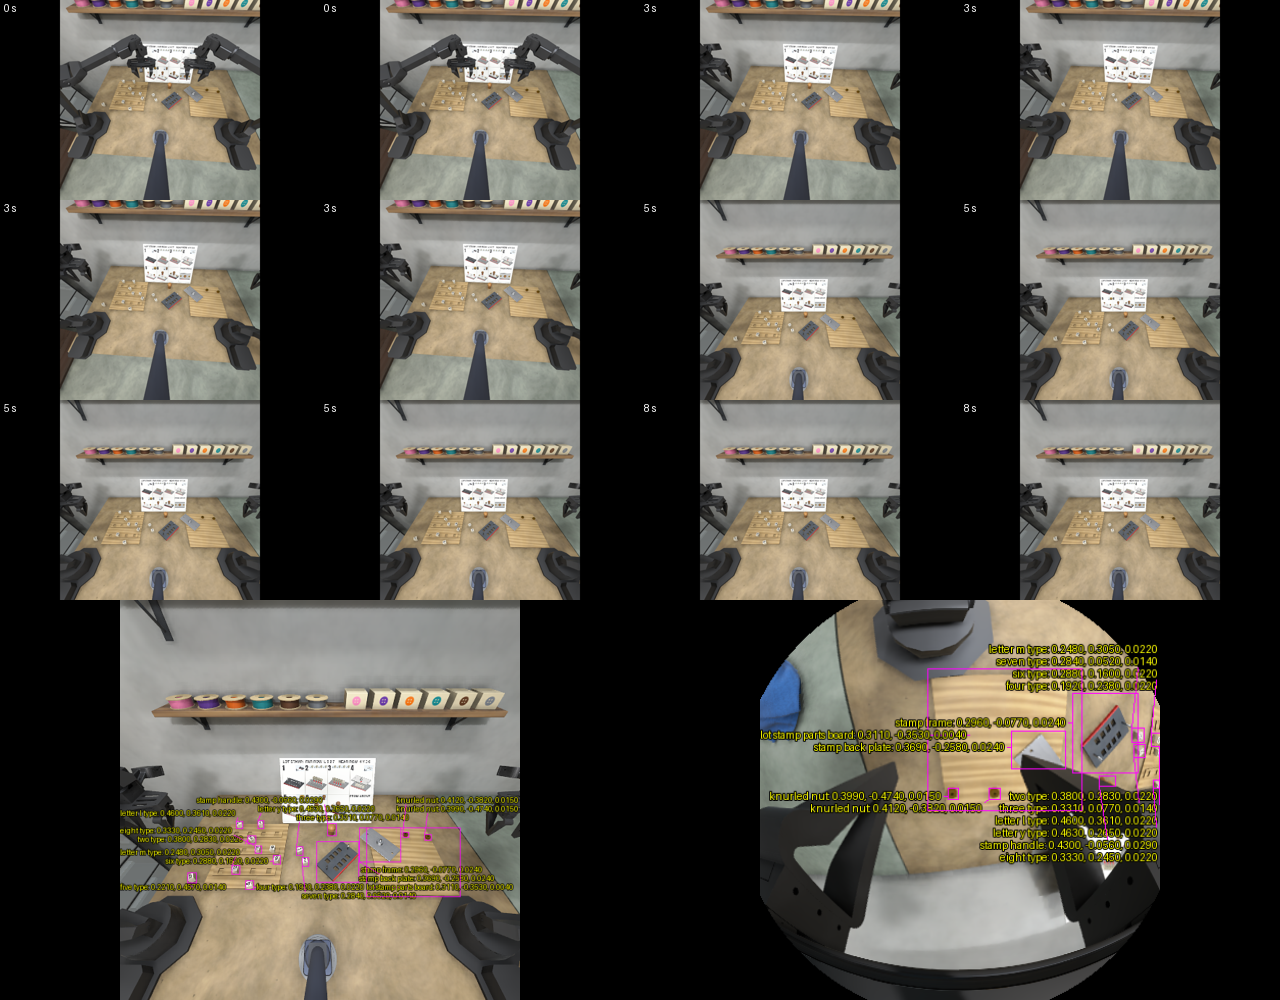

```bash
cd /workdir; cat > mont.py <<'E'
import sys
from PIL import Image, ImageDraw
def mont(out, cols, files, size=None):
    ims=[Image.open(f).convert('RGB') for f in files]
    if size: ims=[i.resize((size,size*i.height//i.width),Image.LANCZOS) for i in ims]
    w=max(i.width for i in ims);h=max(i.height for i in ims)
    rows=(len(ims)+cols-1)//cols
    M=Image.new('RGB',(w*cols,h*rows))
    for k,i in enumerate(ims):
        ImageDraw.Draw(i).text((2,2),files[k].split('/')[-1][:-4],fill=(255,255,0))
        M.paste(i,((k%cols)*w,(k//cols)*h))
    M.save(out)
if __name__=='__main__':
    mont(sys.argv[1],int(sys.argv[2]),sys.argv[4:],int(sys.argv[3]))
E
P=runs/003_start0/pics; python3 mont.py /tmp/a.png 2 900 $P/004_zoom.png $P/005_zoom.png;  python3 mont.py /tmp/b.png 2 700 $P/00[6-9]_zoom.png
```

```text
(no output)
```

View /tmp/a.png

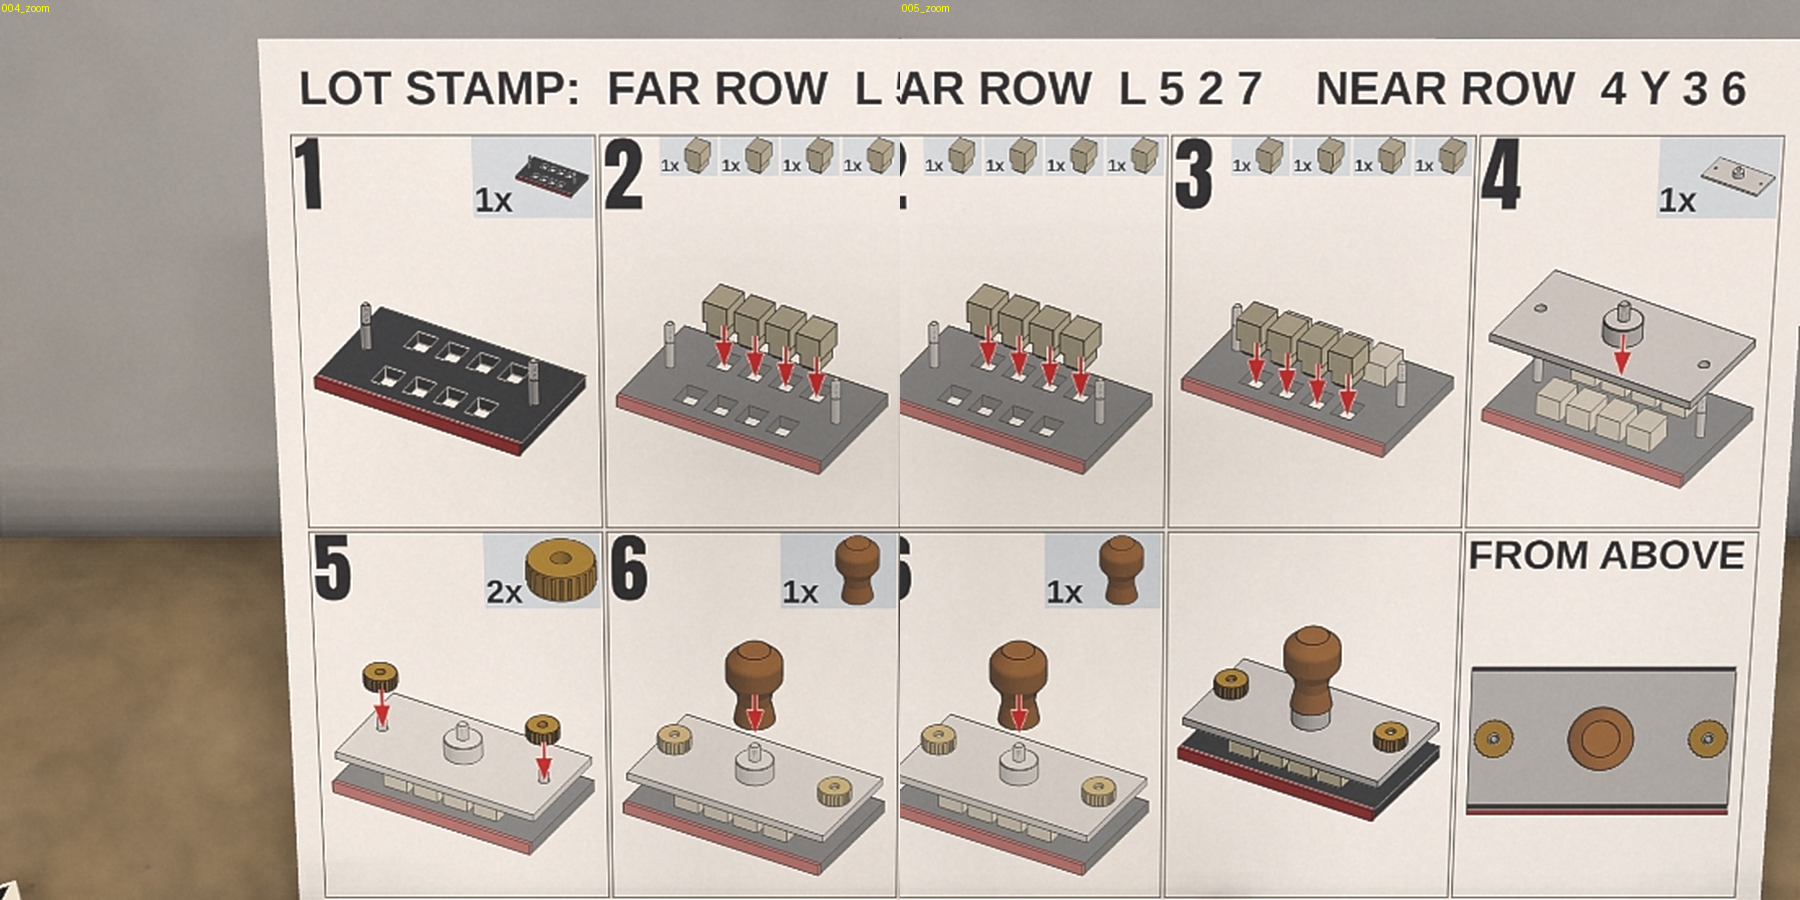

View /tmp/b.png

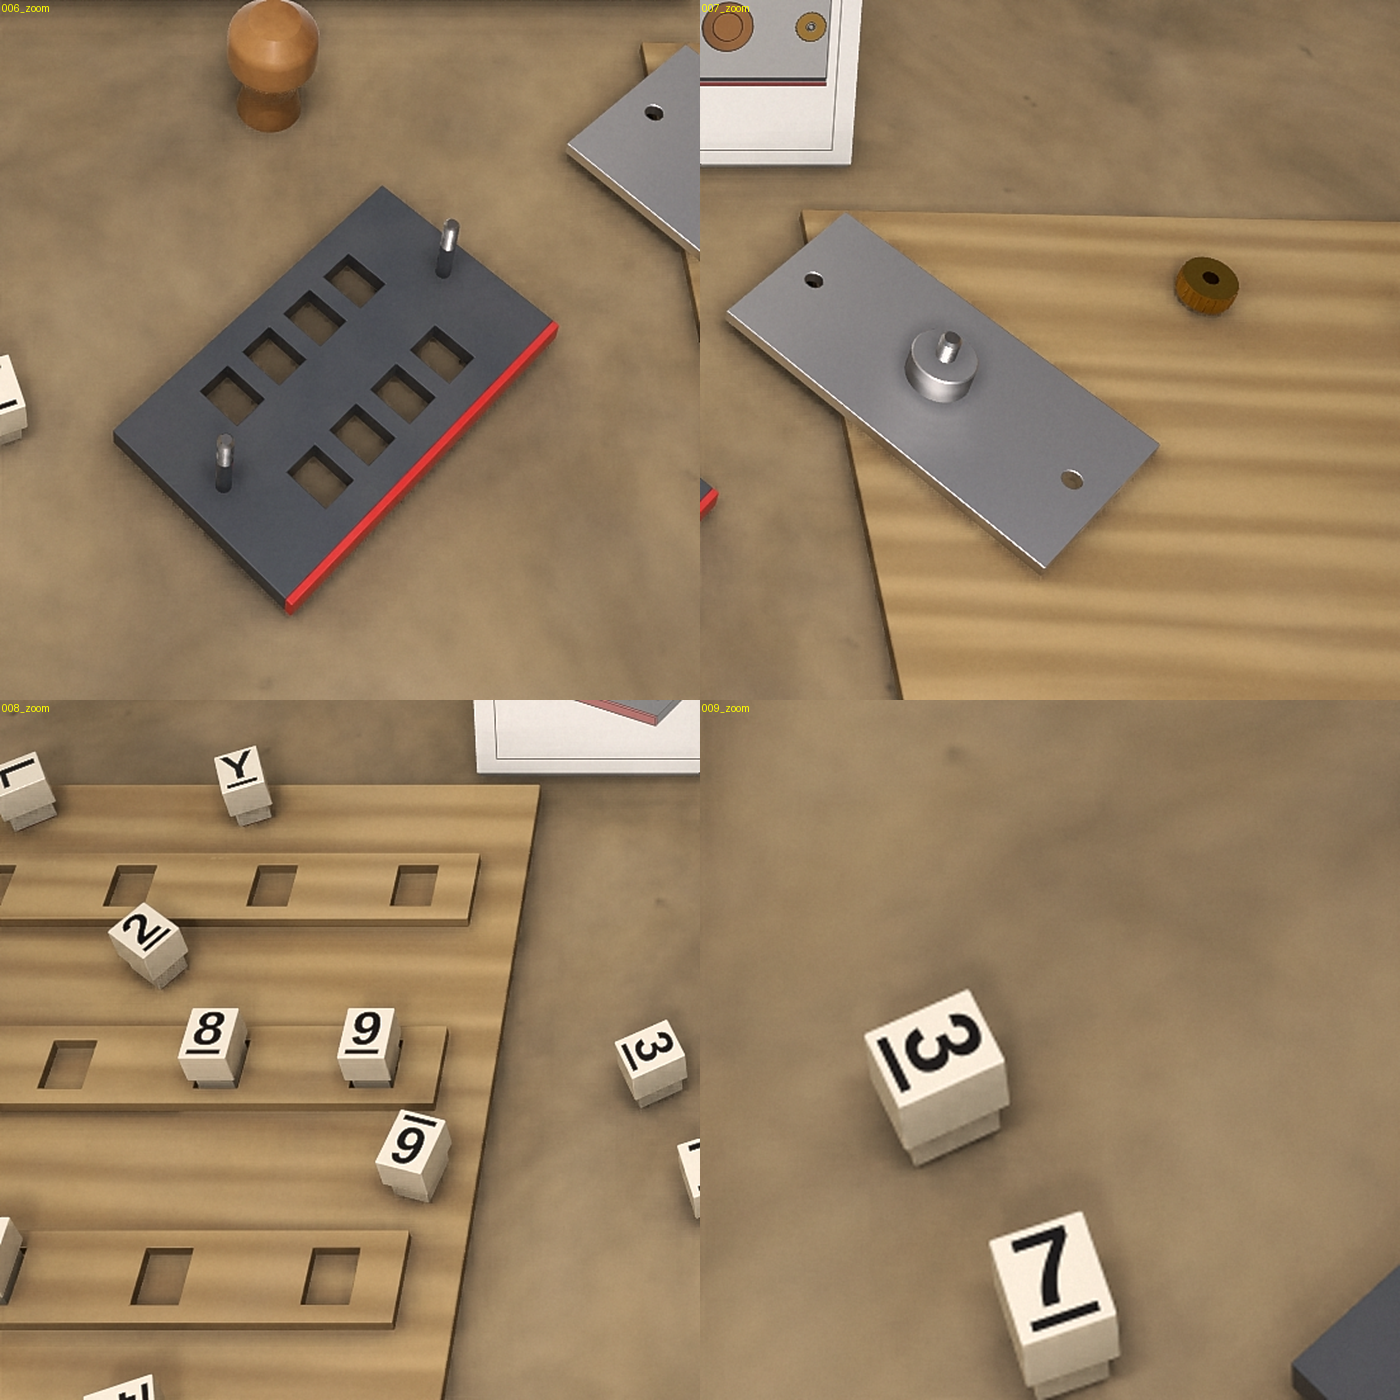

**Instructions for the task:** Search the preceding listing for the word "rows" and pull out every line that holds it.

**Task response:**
    rows=(len(ims)+cols-1)//cols
    M=Image.new('RGB',(w*cols,h*rows))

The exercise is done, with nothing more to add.